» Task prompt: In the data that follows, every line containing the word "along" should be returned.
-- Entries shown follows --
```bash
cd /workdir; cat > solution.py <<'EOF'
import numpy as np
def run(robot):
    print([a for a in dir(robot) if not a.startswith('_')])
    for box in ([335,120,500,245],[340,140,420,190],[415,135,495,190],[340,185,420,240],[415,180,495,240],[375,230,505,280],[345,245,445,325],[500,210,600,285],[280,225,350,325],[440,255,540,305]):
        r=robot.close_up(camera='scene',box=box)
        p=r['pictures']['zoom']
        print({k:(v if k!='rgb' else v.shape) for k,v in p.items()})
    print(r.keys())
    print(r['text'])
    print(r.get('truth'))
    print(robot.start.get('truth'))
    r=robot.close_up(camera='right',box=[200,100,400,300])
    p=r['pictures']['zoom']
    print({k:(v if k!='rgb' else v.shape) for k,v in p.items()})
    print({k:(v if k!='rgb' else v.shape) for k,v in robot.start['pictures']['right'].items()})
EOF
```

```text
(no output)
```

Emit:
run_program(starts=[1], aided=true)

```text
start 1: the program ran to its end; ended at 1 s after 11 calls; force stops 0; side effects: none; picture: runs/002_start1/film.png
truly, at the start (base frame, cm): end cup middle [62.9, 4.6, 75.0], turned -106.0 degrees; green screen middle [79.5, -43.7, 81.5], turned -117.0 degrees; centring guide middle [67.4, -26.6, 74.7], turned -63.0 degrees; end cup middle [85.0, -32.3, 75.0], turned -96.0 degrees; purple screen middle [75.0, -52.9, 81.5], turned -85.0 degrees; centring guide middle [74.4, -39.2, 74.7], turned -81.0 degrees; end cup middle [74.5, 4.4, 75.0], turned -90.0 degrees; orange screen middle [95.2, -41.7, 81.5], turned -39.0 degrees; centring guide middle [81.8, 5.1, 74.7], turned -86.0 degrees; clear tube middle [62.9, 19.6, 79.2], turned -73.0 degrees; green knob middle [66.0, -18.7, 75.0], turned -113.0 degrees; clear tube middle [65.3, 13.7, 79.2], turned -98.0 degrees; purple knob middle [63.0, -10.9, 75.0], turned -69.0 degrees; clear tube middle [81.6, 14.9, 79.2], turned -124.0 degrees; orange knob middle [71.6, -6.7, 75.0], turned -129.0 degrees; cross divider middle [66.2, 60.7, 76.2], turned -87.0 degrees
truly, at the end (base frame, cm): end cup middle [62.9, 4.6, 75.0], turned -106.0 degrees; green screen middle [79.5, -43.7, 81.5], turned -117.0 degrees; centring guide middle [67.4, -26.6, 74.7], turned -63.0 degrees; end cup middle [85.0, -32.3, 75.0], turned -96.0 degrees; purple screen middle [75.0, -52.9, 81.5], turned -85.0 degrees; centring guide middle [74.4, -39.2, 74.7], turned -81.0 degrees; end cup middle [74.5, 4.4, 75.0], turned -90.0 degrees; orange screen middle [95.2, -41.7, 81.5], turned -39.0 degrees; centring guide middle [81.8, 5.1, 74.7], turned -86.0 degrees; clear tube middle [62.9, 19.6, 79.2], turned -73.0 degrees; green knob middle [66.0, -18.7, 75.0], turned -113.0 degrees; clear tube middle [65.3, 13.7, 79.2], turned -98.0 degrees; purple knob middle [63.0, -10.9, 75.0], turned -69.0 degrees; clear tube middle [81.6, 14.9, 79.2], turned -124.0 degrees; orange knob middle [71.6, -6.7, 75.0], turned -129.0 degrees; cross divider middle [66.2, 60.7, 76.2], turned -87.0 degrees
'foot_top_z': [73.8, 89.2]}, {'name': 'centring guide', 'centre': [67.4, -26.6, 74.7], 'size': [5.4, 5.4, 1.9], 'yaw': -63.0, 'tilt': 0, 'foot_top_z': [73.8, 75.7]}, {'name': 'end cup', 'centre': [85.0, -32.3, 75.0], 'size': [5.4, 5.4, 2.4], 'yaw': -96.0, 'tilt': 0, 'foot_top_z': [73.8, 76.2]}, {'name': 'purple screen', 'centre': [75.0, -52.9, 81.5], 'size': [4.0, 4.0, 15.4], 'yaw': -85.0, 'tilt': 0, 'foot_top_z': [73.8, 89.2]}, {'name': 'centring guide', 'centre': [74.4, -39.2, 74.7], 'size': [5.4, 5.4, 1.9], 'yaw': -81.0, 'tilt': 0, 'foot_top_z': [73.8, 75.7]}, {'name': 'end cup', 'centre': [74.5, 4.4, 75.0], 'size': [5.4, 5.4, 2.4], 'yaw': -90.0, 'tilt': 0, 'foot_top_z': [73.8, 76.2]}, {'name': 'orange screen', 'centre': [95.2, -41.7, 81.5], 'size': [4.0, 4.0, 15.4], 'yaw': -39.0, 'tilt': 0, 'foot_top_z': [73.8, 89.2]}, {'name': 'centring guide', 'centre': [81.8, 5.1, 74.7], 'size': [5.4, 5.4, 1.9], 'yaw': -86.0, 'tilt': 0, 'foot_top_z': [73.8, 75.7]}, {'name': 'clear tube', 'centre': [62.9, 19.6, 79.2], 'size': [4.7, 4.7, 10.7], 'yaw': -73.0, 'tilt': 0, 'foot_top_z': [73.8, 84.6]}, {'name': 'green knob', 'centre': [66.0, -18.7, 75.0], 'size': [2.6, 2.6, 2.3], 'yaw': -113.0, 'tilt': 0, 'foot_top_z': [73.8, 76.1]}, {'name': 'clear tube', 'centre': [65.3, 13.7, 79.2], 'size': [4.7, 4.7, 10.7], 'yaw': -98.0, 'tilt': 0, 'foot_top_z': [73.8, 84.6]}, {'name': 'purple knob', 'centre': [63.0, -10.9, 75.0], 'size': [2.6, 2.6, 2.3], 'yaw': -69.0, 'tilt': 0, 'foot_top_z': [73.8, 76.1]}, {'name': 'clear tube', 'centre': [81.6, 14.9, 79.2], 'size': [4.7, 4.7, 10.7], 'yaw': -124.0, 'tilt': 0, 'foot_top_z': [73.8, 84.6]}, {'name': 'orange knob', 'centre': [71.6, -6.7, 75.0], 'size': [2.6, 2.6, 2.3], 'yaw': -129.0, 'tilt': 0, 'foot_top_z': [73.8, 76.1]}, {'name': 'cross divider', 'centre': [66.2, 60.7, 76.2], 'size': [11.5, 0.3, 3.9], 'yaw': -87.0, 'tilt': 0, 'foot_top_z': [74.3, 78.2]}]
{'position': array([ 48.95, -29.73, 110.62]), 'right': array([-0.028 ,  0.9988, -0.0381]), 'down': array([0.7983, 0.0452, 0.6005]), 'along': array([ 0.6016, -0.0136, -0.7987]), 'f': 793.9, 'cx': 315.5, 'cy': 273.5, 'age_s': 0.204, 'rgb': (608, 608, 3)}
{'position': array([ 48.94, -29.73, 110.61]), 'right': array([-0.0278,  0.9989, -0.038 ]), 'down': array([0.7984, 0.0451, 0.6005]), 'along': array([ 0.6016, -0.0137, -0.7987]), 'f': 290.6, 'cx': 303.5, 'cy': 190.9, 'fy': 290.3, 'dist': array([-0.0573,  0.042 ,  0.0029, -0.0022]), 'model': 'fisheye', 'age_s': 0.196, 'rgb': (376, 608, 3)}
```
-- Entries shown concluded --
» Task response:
{'position': array([ 48.95, -29.73, 110.62]), 'right': array([-0.028 ,  0.9988, -0.0381]), 'down': array([0.7983, 0.0452, 0.6005]), 'along': array([ 0.6016, -0.0136, -0.7987]), 'f': 793.9, 'cx': 315.5, 'cy': 273.5, 'age_s': 0.204, 'rgb': (608, 608, 3)}
{'position': array([ 48.94, -29.73, 110.61]), 'right': array([-0.0278,  0.9989, -0.038 ]), 'down': array([0.7984, 0.0451, 0.6005]), 'along': array([ 0.6016, -0.0137, -0.7987]), 'f': 290.6, 'cx': 303.5, 'cy': 190.9, 'fy': 290.3, 'dist': array([-0.0573,  0.042 ,  0.0029, -0.0022]), 'model': 'fisheye', 'age_s': 0.196, 'rgb': (376, 608, 3)}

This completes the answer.